This is not meant as a snipe; because I like some of your diaries (not saying I agree...just like). I have a small history here, but I am no political activist by any means; and my contribution is going to be elsewhere. If you care to dig through my record here, you will find that I have been fairly sceptical of Obama.. but I still would like to see him succeed (I said the same of Bush, btw). I can rant on and on about Wall street vis a vis manufactring jobs; but I dont have the time and Charles Lemos is a much better writer and so I enjoy readign his rants on the topic.
Given all that, I am curious as to what your background is. You have a "lets blow it up and start over" attitude; which is similar to mine (except I would blow up a different set of things); and I would like to know where it is coming from.
There have been several instances in history, when a cunning leader will orchestrate a situation wherein an enemy with superior forces is manipulated into a situation where it fights against itself.
I just got done reading up on the history of the Holy Roman Empire (the Byzantines), after the fall of Rome. They survived on that principle for over 1000 years, against all odds. And all the time, as I was reading it, I could not help but think of Afghanistan.
That article on health care spending is naive. It looks at the problem with a very crude level of granularization. You cannot breakdown a $2.4B industry into 5 substantially overlapping segments, and expect to learn much the excersise.
A better way to break the problem down is into individual diseases and outcomes. So much on osteoporosis, so much on bacterimia, so much on cancer etc. And then compare the amount spent on each segment, with the results and the results obtained in other coutnries, and with the results that could be obtained if we had a slightly different model. For instance, we spend $10B treating fractures due to osteoporosis, and $40B on patients who acquire nosocomial (hospital aquired infections). Can we reduce the expenditure on osteoporosis to $5B, if we could spend $1B on prevention. Answer is no, because we don't know how to identify the "at risk" population with sufficient accuracy. Is it worthwhile to spend $10B, compared to the results ? Yes...because the pain/suffering is horrendous. Can we save money there ? Yes...the money being spent on prevention is largely being wasted. Likewise for nosocomials.... can we reduce the nosocomial spending to $20B, if we spend $1B in prevention (answer is yes...but it's complicated).
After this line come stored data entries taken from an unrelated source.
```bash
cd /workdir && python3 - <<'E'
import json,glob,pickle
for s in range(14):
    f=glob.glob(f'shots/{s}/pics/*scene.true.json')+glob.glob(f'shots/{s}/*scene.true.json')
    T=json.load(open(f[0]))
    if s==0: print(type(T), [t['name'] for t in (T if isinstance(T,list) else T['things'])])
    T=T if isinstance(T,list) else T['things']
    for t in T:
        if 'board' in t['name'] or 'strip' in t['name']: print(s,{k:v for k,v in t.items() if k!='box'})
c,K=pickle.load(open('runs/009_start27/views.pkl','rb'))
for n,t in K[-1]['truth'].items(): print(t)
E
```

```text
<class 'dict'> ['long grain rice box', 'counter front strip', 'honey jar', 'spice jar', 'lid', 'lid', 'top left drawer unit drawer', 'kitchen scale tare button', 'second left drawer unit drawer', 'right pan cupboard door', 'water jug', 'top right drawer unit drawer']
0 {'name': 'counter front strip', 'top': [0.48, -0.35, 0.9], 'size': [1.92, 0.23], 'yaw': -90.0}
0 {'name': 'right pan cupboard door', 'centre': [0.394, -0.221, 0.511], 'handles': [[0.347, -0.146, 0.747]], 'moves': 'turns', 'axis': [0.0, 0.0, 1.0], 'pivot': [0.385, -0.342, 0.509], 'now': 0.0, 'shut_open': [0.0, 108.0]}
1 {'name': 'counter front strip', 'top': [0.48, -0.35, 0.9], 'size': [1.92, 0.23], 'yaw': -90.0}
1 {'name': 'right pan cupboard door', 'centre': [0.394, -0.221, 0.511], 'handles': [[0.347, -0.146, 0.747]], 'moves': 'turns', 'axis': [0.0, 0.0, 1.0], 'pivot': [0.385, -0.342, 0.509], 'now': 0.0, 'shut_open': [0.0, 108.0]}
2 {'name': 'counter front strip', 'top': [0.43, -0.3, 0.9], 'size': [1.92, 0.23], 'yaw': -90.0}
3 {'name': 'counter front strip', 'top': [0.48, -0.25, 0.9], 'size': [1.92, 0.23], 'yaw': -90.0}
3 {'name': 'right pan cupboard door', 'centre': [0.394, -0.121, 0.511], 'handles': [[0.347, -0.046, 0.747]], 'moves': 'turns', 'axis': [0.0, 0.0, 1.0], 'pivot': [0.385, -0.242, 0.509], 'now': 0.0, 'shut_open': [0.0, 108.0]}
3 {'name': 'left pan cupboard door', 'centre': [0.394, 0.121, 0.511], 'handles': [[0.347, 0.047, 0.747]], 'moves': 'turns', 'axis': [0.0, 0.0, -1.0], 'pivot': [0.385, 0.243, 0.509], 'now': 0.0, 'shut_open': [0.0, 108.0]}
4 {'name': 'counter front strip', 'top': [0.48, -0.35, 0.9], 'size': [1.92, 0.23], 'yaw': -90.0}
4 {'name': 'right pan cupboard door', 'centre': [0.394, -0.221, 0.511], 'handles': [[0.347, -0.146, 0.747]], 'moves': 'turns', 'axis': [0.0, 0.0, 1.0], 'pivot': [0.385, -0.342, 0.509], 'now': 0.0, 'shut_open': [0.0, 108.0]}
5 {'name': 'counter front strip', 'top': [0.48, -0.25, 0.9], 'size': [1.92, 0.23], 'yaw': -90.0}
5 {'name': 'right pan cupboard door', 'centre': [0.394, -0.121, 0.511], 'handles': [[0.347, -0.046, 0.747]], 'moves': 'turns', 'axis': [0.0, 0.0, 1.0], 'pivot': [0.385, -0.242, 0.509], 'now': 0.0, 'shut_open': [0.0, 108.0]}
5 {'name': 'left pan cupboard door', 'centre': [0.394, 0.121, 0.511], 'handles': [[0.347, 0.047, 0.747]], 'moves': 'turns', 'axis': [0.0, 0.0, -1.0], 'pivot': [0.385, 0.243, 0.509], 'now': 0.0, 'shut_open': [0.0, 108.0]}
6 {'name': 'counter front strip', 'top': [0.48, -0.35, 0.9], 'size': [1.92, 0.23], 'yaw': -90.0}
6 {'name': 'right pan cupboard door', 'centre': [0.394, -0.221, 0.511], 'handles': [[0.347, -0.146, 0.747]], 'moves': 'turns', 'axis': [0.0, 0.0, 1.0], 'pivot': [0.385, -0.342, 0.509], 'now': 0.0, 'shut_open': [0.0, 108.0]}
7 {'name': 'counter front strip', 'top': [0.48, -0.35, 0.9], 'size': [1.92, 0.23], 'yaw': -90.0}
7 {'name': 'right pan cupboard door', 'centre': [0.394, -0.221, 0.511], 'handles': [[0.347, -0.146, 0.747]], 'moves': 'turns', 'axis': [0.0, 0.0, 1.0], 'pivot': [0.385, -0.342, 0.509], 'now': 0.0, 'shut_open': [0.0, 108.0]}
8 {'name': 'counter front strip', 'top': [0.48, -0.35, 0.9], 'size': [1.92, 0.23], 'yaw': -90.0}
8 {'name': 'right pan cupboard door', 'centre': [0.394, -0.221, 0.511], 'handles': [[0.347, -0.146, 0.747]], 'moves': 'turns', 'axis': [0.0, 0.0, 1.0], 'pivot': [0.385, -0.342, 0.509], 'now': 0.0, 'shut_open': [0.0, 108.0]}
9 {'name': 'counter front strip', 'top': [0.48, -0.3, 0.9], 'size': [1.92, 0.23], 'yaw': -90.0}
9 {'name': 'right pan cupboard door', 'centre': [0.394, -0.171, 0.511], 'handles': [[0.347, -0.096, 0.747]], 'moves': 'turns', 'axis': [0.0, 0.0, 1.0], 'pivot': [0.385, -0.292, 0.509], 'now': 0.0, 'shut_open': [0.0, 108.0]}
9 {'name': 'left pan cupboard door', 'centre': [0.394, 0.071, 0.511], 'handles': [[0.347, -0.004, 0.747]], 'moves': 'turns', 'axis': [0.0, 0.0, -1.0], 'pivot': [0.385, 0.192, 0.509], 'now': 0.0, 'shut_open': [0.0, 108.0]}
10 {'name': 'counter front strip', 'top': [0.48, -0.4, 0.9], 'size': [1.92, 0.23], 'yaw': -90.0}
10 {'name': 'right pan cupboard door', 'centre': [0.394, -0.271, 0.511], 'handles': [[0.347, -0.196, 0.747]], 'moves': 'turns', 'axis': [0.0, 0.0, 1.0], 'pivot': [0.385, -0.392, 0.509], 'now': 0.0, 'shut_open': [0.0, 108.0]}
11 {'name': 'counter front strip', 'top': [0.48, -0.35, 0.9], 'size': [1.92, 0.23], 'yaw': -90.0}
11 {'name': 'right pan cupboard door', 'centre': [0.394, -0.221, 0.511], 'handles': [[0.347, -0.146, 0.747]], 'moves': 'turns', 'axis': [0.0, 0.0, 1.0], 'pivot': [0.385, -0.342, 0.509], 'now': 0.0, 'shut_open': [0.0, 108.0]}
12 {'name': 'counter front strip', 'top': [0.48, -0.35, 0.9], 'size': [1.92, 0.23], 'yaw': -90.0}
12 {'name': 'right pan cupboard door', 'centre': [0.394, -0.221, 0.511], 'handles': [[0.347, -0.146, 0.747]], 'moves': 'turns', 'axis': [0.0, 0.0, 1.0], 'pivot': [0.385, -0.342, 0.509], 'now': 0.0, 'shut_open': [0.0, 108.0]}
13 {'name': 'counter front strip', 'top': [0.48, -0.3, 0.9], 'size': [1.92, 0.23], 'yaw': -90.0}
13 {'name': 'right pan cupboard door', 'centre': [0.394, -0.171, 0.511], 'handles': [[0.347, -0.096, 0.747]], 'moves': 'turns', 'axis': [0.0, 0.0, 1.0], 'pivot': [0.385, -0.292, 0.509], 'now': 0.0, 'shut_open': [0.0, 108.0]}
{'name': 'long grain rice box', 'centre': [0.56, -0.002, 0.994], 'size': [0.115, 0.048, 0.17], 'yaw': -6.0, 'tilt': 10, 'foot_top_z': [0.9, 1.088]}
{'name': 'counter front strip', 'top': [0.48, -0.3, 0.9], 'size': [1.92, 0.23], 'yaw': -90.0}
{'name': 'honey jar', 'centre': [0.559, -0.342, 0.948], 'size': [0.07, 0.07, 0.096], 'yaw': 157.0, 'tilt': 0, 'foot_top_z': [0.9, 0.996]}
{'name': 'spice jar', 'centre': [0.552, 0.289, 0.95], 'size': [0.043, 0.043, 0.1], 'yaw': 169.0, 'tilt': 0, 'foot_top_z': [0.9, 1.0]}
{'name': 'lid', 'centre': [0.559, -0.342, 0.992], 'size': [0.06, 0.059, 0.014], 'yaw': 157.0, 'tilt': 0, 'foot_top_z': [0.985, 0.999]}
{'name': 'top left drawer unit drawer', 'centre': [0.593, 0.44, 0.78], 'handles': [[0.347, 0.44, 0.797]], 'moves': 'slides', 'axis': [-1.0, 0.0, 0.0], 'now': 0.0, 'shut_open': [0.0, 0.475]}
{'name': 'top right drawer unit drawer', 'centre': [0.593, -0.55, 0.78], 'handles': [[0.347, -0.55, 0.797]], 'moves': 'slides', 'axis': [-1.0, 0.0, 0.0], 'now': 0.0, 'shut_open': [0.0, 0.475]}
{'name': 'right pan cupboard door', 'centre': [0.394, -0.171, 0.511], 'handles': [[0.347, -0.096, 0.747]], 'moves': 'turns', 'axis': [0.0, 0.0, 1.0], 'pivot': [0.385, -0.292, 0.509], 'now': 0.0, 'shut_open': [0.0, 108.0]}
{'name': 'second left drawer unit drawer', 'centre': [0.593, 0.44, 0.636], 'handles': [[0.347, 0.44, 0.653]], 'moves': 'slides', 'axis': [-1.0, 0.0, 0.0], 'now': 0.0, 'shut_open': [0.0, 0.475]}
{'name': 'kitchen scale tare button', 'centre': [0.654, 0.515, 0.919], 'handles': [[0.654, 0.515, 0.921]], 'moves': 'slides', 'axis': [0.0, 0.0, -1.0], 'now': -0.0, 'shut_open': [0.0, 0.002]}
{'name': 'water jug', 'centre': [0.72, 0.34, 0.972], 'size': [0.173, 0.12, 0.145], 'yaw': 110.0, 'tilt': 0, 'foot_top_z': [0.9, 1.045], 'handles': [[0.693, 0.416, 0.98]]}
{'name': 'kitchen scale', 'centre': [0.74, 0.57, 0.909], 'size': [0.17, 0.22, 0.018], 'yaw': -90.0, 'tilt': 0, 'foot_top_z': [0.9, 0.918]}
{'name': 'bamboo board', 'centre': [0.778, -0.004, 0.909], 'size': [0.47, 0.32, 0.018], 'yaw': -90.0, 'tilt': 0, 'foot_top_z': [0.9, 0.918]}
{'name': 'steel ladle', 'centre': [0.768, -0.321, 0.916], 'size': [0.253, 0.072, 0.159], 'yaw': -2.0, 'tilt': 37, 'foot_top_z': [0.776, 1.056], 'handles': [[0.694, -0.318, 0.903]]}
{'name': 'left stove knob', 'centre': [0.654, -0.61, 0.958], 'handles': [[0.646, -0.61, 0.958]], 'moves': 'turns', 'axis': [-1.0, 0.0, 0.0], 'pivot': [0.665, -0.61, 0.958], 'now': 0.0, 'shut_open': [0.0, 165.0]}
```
But I think he has missed the point here. His point (or one of his points) is that the govt. deliberately fed the credit bubble beast as a matter of social policy. He argues that this was done, in part to assuage the growing income disparity between rich and poor. In other places, he has (and others have as well) argued that Fannie and Freddie were the ones that did this lending.
This is not true. First of all, most of the lending done to the poor was done by perfectly capitalistic banks, while ignoring govt. regulations (such as documentation on individual loans, and overall leveraging etc.) that should have prevented them from doing so. The share of bad loans made by Fannie and Freddie was relatively small, and was made late in the game. Second, most of the bad loans were not "sub-prime"; a good chunk wre made to people with perfect credit.
Thirdly, and most importantly, I would very much doubt that any government could deliberately set out to create such havoc in such a manner. Indeed, I would be very afraid if any govt. could have such power. Historically speaking, governments have had very little understanding of economics, and consequently have had little success in creating an economic impact that they have directly desired. The Roman Diocletian, for instance, minted lots of coins when he needed money to expand his army...not realizing that this would create inflation. Even in recent times, you have perfectly good, intelligent people, who ramble on complete blather about laffer curves and perpetual motion machines. Given this general incompetence, it would be well near impossible for anyone to have deliberately set out to create our current crisis, adn to then have achieved it.
It is true that inequalities have risen. But there is a simpler explanation for it...inequalities rise when the masses do not pay attention (or when they can be distracted by nice shiny objects...such as gladiators in a circus, or on a color TV). Inequalities continue to rise, up until the masses can take it no longer. At that point, the inequalities fall either because there is a wise leader in charge who seeks to redistribute some wealth, or because there is a revolution adn the rich lose more than the poor.
There is a very fundamental dynamic at play here...money creates money. So, if you have money, you will generally dominate the wealth creation process. The exceptions to that rule have been due to possessions of guns (prime example: the Mongol Hulagu locking the last Caliph of Baghdad in his treasury, so that the Caliph could starve amongst his gold), or some other very outstanding talent. If money did not create money, then we would all be rich. This is why inequalities rise. History has played out that way ever since money was first minted, and it will probably play out that way for a good deal longer.